Pip has been an editor of Green Left Weekly and has also produced solidarity magazines highlighting the struggles for justice in Latin America and the Asia-Pacific. She is currently the national coordinator of Action in Solidarity with Asia and the Pacific (formerly Action in Solidarity with Indonesia and East Timor). ASIET played a key role in mobilising support for the Australian government to intervene to stop the carnage in East Timor following the 1999 referendum on independence. Together with 20 other Australians, Pip and her 4-year old daughter were arrested in Jakarta while attending a labor rights conference in 2001.

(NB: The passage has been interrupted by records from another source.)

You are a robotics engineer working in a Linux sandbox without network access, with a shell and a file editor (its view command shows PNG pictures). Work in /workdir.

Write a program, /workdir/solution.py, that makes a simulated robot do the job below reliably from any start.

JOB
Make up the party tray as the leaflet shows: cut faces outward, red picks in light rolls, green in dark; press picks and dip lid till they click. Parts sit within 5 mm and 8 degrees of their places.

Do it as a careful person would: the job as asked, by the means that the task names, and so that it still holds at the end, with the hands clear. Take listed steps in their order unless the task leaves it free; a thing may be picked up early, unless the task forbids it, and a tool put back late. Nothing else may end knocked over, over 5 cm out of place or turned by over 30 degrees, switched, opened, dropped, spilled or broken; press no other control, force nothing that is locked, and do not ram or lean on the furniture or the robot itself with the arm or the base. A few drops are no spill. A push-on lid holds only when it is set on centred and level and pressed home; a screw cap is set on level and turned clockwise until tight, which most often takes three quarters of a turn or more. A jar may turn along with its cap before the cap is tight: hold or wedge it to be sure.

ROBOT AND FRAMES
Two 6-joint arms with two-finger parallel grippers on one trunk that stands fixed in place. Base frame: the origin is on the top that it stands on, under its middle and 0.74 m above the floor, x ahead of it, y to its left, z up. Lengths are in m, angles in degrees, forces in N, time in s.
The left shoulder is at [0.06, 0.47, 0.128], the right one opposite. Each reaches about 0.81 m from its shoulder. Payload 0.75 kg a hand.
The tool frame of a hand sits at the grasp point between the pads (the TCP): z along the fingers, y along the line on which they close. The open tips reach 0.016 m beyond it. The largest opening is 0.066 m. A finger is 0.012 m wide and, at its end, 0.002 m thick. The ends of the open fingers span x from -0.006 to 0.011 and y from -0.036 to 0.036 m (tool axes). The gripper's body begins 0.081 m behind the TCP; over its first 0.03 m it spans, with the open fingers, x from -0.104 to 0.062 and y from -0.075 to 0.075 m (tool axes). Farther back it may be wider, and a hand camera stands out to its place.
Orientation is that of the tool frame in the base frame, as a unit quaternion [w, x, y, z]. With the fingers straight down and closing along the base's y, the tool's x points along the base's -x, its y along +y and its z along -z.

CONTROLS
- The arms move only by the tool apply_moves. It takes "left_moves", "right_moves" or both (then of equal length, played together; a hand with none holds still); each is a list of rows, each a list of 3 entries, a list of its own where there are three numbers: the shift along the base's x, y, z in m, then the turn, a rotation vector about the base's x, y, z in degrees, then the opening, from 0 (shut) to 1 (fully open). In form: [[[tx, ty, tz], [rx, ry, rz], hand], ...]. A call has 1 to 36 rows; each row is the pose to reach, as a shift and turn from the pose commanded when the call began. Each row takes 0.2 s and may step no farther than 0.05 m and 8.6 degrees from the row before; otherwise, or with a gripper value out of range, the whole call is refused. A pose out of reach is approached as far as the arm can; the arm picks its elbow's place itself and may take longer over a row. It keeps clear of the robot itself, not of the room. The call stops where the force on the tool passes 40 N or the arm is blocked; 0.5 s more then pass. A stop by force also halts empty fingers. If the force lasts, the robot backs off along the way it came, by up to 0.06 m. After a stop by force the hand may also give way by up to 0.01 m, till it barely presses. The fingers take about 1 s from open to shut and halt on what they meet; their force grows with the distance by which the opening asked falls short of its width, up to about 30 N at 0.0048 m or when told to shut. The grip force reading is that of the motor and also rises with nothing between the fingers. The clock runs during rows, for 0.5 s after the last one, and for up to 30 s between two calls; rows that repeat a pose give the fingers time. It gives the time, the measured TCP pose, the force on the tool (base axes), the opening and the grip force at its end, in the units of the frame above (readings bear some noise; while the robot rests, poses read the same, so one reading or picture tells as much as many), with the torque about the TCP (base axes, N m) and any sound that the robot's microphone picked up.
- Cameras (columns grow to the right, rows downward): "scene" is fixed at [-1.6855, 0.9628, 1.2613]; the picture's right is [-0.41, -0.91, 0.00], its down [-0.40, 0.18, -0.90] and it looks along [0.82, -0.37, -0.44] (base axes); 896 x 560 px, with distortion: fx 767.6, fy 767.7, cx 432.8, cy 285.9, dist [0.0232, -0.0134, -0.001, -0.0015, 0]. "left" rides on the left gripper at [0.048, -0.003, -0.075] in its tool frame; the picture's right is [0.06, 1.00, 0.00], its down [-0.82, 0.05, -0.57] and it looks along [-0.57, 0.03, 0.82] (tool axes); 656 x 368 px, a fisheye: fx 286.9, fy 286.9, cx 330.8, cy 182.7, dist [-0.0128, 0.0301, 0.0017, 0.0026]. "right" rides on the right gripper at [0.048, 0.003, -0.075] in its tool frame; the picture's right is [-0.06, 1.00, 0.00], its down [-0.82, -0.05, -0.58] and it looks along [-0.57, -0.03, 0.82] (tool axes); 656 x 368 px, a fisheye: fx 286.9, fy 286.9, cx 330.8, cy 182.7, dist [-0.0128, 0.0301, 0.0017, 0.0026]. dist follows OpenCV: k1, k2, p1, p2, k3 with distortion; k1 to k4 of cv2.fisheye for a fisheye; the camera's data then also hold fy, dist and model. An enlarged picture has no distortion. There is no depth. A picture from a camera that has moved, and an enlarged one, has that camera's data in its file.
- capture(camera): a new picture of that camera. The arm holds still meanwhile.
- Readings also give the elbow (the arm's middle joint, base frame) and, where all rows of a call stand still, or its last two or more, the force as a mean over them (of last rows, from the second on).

Pip stood for Socialist Alliance in the Senate at the last federal election. She is currently active in the movement against the war on Iraq, and helped to organise the 25,000-strong rally in Sydney last November. She is a member of the Marrickville branch of Socialist Alliance.
Kieran Latty is a 22-year-old student at Sydney University. He has been a student for the last four years and knows the hardships facing university students, from attacks on higher education to student poverty.
Kieran has been active in campaigns to defend funding for higher education, and in opposition to the proposed "Nelson Review" of higher education, the war on Afghanistan and the threat of war in Iraq. He has also been a supporter of striking workers across NSW, and was a founding member of Sydney University Refugee Action Coalition.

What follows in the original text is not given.